Calcium is the fifth most abundant element and third most abundant metal in the Earth’s crust with an abundance of approximately 5%. While it is not found in its pure form in nature, it does exist as part of several minerals including limestone (calcium carbonate), gypsum (calcium sulfate), fluorite (calcium fluoride), and apatite (calcium chloro- or fluoro-phosphate). “Hard” water contains calcium bicarbonate, which form stalactites and stalagmites in caves. In the universe overall, calcium has an abundance of 0.007%. The top producers of calcium are China, the United States of America, and India. Calcium is commercially produced from salt calcium chloride (CaCl2) and from limestone (CaCO3).
Uses of Calcium
Most Notable Uses in General
Aside from its use in alloys, pure calcium does not have many general uses due to its high reactivity. One main use of pure calcium draws from its quality to burn brightly. Calcium is used in fireworks to deepen the colors, and calcium salts are responsible for any orange fireworks that you see. It is also used as a deoxidizer (removes oxygen) in the production of steel.

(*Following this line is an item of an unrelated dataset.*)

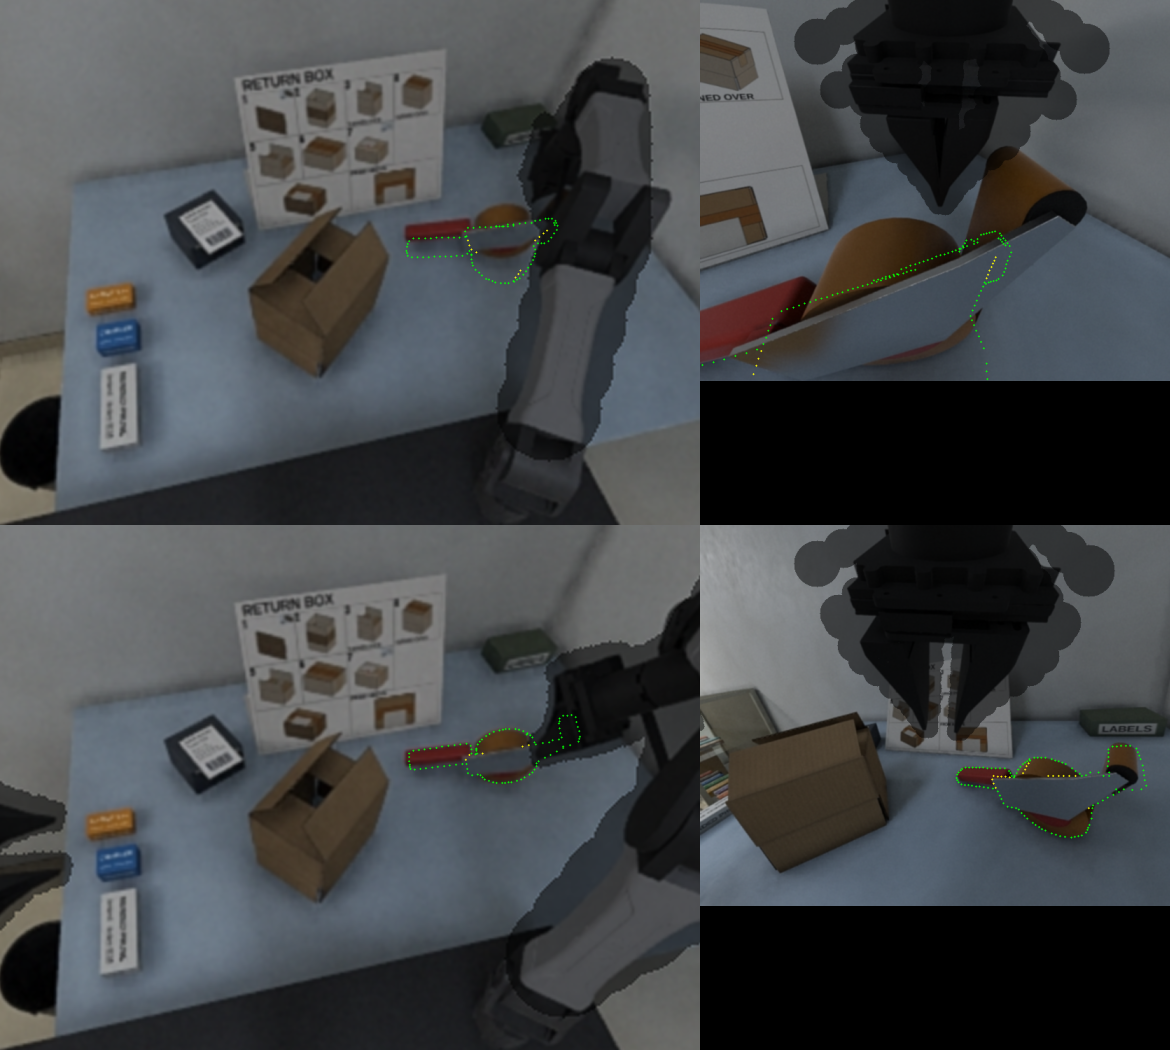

Most Notable Uses in Science
Calcium is used as a reducing agent (it gets oxidized) in the production of other metals like thorium and uranium (which is critical for nuclear energy applications).
Discovery of Calcium
Though calcium compounds have been known and used for millennia (as a building material and plaster), it wasn’t until 1787 that Antoine Lavoisier suspected that lime (a mixture of calcium oxides and hydroxides) may contain a fundamental element. However, he was unsuccessful in further reducing it to pure calcium. In London in 1808, Humphry Davy first isolated pure calcium (and magnesium, strontium, and barium). His method involved producing calcium mercury and then distilling off the mercury to leave calcium metal. However, this method is not suitable for commercial production, and a commercial production method was not established until over a century a:er calcium’s initial discovery.
Calcium in the Future
Opportunities for calcium use in the future exist mostly for limestone, as many efforts are still underway to manipulate its physical properties and expand its use.